One common mistake made by health care organizations is delaying the disparity intervention process until clinical performance measures can be stratified by REL, which can take months to years.7 Several steps should be concomitant with improving REL data collection—and, in fact, facilitate this process—such as creating a culture of equity and getting buy-in for reducing disparities across all levels of the organization.1 In addition, while organizations are developing the capability to accurately collect REL data, they can begin quality improvement interventions to reduce disparities. Organizations can ask their providers, staff, and patients to suggest areas that are the most important qualitatively to work on, pick low-hanging fruit, and work with enthusiastic early adopters. They can also train staff in cultural competency, disparities, and quality improvement.

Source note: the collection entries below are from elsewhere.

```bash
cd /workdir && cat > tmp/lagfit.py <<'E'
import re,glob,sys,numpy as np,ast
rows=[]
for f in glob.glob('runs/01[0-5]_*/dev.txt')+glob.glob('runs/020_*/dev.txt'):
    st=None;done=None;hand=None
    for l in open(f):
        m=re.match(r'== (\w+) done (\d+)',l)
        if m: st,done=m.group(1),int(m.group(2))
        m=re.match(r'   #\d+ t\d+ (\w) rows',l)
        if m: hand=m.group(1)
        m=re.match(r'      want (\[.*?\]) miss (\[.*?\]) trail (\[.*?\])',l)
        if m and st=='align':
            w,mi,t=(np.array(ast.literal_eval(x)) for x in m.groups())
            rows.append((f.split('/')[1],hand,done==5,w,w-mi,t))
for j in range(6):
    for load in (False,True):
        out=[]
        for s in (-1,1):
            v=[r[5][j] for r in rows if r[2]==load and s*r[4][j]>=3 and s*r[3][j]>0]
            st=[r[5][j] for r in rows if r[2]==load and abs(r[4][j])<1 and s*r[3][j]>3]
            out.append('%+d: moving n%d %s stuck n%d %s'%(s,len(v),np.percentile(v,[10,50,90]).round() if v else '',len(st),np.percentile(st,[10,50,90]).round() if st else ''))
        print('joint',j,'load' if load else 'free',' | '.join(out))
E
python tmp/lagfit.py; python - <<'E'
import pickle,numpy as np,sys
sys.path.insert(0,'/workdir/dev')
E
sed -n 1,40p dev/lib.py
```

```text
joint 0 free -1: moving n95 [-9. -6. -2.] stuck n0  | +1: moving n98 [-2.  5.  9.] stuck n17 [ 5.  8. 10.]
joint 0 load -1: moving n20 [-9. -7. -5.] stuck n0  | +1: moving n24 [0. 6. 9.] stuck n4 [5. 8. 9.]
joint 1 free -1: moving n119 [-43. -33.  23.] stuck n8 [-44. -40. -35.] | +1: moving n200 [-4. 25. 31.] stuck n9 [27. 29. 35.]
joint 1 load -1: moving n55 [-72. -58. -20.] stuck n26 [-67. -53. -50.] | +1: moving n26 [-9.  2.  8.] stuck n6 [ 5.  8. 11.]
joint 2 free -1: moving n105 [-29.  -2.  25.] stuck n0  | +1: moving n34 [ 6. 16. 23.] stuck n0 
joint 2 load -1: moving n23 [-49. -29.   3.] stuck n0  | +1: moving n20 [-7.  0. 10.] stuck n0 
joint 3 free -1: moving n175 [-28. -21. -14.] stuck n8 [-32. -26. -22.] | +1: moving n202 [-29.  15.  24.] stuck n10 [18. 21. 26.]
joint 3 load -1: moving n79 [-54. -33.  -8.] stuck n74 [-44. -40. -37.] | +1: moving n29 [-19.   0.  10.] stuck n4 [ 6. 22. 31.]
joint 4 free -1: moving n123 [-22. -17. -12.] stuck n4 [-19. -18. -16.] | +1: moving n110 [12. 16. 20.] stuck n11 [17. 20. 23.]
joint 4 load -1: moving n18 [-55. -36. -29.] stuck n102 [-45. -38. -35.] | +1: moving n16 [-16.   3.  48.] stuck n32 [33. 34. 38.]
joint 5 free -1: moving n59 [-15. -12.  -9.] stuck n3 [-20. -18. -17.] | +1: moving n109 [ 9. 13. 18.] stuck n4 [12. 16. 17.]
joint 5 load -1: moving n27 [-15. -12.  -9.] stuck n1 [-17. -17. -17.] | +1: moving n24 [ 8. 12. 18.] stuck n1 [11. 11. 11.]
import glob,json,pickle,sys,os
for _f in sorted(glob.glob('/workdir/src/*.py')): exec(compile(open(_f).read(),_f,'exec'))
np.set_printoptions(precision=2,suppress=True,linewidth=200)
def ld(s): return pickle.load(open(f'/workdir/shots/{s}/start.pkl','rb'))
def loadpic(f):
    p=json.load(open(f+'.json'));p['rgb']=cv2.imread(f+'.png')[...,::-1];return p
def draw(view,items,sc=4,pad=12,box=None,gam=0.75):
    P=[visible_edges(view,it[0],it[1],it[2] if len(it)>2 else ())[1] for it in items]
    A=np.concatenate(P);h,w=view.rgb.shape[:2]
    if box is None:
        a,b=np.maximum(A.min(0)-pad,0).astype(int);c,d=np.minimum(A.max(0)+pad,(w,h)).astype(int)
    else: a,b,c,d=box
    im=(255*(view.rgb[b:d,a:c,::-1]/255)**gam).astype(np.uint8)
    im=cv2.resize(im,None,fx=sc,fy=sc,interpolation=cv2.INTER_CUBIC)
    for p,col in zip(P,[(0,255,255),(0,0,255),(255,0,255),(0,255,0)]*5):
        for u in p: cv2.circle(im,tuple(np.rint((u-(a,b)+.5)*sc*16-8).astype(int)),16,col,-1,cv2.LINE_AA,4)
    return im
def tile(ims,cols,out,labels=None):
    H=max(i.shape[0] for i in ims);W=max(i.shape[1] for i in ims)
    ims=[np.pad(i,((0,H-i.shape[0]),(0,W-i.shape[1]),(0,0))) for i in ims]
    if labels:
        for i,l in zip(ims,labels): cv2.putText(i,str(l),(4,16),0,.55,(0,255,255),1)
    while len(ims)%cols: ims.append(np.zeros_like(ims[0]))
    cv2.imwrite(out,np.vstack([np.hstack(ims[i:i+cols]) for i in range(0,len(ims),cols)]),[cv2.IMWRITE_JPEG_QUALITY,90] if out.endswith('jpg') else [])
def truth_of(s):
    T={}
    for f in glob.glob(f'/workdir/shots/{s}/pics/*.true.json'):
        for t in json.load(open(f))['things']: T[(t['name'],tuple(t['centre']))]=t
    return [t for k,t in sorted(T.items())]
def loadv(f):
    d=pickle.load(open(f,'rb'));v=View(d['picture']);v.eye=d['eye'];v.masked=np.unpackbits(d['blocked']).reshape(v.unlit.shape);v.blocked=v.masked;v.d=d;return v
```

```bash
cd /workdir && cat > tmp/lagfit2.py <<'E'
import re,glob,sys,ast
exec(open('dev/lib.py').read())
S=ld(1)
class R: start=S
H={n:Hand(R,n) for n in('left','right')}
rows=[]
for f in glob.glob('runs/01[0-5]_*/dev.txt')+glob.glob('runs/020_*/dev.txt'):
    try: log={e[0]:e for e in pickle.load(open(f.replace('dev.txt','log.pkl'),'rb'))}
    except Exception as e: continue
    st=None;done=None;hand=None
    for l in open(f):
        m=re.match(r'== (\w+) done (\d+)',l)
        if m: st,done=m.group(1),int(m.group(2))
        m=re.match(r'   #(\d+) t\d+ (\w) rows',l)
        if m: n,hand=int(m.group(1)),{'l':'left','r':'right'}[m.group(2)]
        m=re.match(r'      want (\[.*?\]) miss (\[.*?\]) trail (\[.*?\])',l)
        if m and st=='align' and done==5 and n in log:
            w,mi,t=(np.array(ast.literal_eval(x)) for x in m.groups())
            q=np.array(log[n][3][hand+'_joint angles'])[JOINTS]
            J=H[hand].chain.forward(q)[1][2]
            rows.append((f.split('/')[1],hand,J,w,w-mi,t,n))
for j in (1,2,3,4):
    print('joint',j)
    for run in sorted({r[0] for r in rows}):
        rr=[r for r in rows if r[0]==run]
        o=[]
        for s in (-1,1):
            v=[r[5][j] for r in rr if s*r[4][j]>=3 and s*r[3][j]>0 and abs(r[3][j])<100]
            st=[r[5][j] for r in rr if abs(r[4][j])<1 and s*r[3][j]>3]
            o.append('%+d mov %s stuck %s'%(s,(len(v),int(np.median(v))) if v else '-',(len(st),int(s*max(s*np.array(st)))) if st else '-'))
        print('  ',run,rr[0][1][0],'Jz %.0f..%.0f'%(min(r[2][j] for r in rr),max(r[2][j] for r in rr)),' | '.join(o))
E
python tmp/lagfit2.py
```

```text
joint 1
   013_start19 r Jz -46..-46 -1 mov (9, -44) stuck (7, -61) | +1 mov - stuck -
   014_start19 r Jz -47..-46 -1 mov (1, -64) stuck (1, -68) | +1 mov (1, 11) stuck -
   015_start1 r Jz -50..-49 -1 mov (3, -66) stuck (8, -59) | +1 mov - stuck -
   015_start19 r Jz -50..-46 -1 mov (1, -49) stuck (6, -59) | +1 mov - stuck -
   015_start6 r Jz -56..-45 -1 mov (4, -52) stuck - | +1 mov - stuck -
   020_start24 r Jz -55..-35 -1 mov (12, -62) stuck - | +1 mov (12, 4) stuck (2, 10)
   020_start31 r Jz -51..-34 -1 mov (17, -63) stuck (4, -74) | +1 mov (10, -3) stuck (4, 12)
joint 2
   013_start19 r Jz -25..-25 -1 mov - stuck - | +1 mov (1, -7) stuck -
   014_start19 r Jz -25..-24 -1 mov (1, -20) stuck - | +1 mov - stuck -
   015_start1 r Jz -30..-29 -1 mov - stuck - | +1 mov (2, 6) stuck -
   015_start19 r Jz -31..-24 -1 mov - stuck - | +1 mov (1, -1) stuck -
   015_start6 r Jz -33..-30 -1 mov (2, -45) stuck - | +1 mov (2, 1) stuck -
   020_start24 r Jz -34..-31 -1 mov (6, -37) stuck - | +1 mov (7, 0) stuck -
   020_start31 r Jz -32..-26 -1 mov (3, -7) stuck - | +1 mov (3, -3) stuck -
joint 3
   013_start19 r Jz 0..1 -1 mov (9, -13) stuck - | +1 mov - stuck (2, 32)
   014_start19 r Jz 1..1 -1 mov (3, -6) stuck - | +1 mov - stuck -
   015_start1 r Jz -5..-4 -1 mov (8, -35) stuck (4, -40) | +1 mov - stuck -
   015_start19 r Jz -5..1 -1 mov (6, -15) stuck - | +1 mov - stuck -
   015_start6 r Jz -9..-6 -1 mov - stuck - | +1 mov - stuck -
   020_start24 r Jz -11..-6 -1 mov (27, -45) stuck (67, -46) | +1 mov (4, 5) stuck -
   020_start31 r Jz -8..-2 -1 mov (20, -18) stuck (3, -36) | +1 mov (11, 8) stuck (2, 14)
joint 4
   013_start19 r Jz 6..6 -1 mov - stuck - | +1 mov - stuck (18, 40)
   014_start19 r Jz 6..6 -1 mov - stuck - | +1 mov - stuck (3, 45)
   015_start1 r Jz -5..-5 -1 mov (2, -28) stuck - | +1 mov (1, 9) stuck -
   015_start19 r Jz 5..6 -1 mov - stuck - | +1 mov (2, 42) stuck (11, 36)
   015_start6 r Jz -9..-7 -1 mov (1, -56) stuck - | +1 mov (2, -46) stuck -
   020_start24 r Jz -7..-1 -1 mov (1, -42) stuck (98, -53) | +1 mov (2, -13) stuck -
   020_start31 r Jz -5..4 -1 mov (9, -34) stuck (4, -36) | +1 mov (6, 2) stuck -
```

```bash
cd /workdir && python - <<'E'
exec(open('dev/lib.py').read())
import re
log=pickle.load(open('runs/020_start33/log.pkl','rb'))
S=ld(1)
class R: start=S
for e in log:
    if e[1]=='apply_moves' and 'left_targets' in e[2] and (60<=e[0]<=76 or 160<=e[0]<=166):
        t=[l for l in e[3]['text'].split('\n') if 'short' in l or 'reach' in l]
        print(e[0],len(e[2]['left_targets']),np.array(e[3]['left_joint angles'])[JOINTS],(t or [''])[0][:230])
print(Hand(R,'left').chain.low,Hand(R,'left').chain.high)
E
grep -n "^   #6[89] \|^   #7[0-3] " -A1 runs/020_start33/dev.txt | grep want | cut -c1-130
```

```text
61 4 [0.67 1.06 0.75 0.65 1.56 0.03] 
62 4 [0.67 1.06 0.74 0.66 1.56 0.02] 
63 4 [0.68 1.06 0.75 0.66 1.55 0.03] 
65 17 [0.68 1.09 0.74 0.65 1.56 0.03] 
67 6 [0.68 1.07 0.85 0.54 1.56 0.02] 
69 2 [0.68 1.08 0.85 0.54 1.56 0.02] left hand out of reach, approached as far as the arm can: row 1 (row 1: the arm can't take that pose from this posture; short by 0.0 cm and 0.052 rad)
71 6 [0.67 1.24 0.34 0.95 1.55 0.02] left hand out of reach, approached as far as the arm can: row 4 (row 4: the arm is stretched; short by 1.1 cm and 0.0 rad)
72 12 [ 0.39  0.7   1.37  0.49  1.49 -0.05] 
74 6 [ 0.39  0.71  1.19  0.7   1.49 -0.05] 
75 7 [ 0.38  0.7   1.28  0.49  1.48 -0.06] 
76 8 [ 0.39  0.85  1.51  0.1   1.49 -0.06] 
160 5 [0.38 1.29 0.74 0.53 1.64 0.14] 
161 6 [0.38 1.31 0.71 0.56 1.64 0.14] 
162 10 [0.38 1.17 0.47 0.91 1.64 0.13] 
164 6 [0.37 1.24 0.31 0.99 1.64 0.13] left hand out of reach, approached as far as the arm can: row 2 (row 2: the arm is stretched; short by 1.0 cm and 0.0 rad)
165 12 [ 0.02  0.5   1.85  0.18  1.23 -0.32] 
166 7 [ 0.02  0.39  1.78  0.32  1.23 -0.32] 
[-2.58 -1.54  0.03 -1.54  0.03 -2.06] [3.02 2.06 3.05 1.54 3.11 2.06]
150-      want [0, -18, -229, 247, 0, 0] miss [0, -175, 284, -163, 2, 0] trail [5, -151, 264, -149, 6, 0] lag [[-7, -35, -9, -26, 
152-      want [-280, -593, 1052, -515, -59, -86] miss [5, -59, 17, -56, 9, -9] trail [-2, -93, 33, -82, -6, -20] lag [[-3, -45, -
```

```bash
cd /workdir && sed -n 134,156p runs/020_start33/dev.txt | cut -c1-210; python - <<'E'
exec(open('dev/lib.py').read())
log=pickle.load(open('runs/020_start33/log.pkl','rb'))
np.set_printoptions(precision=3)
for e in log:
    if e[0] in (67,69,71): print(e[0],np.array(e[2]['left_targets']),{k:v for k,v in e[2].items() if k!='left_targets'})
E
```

There are powerful arguments and incentives for the accurate collection of REL data. Reducing health care disparities is a moral and professional imperative, and stratified clinical performance data can motivate quality improvement. Moreover, various financial and non-financial incentives are either in existence now or on the horizon. REL data collection is already part of EHR meaningful use participation requirements for increasing reimbursement. The National Quality Forum has recommended that stratified performance measures be considered as part of routine public performance reporting by the Centers for Medicare & Medicaid Services.8 Stratified measures are also helpful in pay-for-performance (P4P) incentive programs to help organizations identify populations with the worst outcomes whose improvement would most powerfully increase aggregate population levels of performance. In addition, it is likely that P4P programs for reducing disparities will be implemented by payers over time. Stratified performance measures may also help non-profit hospitals demonstrate community benefit in order to maintain their non-profit tax status. Furthermore, the legality of REL data collection is firm.9 The regulations of Title VI of the 1964 Civil Rights Act prohibit discrimination based on race, and encourage preventive self-analysis to further this goal. Thus, evaluating and improving the quality of care by race and ethnicity help to demonstrate compliance with Title VI.

Incentives for population health management and efficient value-driven care are increasing with the proliferation of global payments, bundled payments, and accountable care organizations. In this environment, REL data collection could help organizations geo-map or “hot-spot” geographic areas with a high density of morbidity, and could facilitate addressing social determinants of health in conjunction with community-based organizations, public health organizations, and local governments. REL data can help identify areas for investment and resource allocation. For example, if cervical cancer screening rates were low in a community with many Vietnamese-speaking patients, REL data could help target patients needing language services and culturally tailored patient education materials and support.

In an era of Big Data, personalized medicine, and value-driven care, REL and other sociodemographic data could be useful for predictive analytics to identify high-risk patients who might benefit from more intensive care and monitoring.10 While precautions must be taken to prevent misuse of such techniques, it is likely that predictive analytics will be employed with more sophistication over time, as their use in other industries for marketing and social networking have far outpaced that in health care.

We need to move REL data collection into the twenty-first century. We have to catch up in implementing proven methods for the accurate collection of REL data, and go beyond.4 We must view REL data collection as one step in a comprehensive roadmap for reducing disparities,1 and a building block for evolving analytical tools to improve health outcomes.10 Today’s opportunities for reducing health disparities are great. We must seize the moment, and tailor our solutions for different populations to achieve health equity.